Gleichzeitig mit Apple werden auch die vier großen Musikverlage Universal Music, Warner Music, EMI und SonyBMG vor die EU-Wettbewerbshüter zitiert. Sie alle stehen im Verdacht, gegen das EU-Wettbewerbsrecht zu verstoßen, da die Verträge zwischen Apple und den Plattenfirmen Online-Musikverkäufe einschränken.

So können etwa Anwender mit Wohnsitz in Großbritannien keine Titel aus iTunes-Shops anderer EU-Staaten kaufen. Außerdem variieren die Preise für die Musiktitel zwischen den einzelnen EU-Ländern.

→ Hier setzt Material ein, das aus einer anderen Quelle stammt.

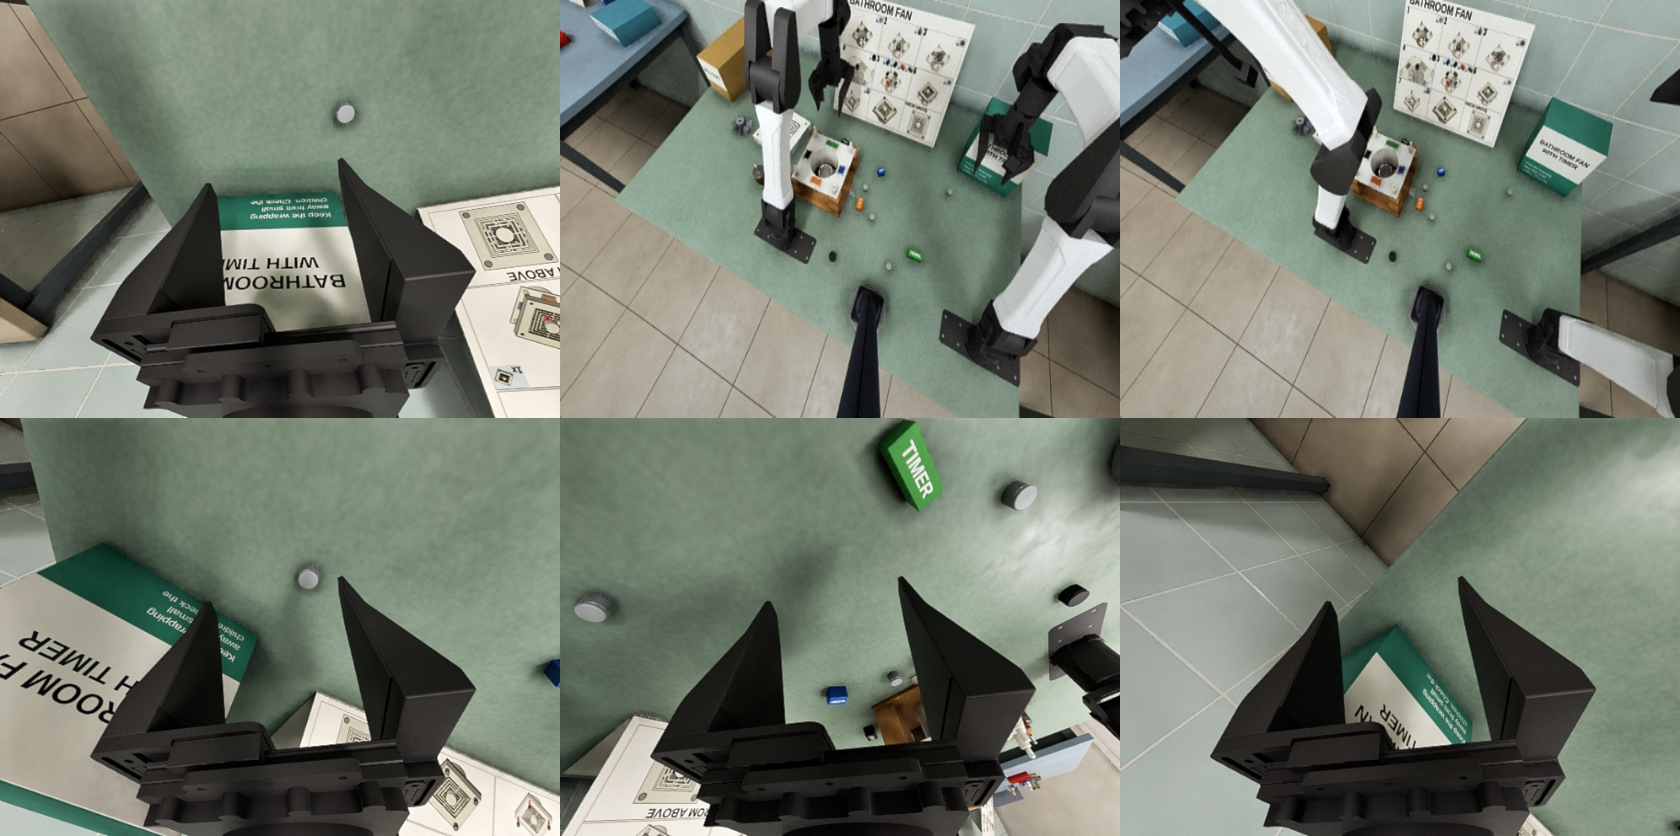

Apple: Wir wollen ja eh, dürfen aber nicht…

In einer ersten Stellungnahme betonte Apple, dass man schon immer einen europäischen iTunes-Store mit einheitlichen Preisen betreiben wollte, jedoch hätten die Musiklabels darauf hingewiesen, dass es aus rechtlichen Gründen nicht durchsetzbar sei, Apple in diesem Fall die Rechte für den Vertrieb zu garantieren.

Das nun angestrebte EU-Verfahren geht auf eine Beschwerde der britischen Verbraucherschutzorganisation Which zurück, die darauf hinwies, dass Musik bei iTunes Großbritannien teurer sei als in anderen EU-Staaten.

Nach Erhalt des formalen Schreibens haben die Unternehmen zwei Monate Zeit, ihr Vorgehen schriftlich zu verteidigen. Sollte die EU-Kommission Apple oder die Musikverlage für schuldig befinden, drohen Geldstrafen, die bis zu zehn Prozent des weltweiten Konzernumsatzes betragen können.

Bereits gestern haben Apple und EMI Apple übrigens angekündigt, künftig auch DRM-freie (Digital Rights Management) Musiktitel zu verkaufen. Damit sollen die legal erworbenen Musiktitel dann auf unterschiedlichen Geräten abspielbar und zudem nicht kopiergeschützt sein.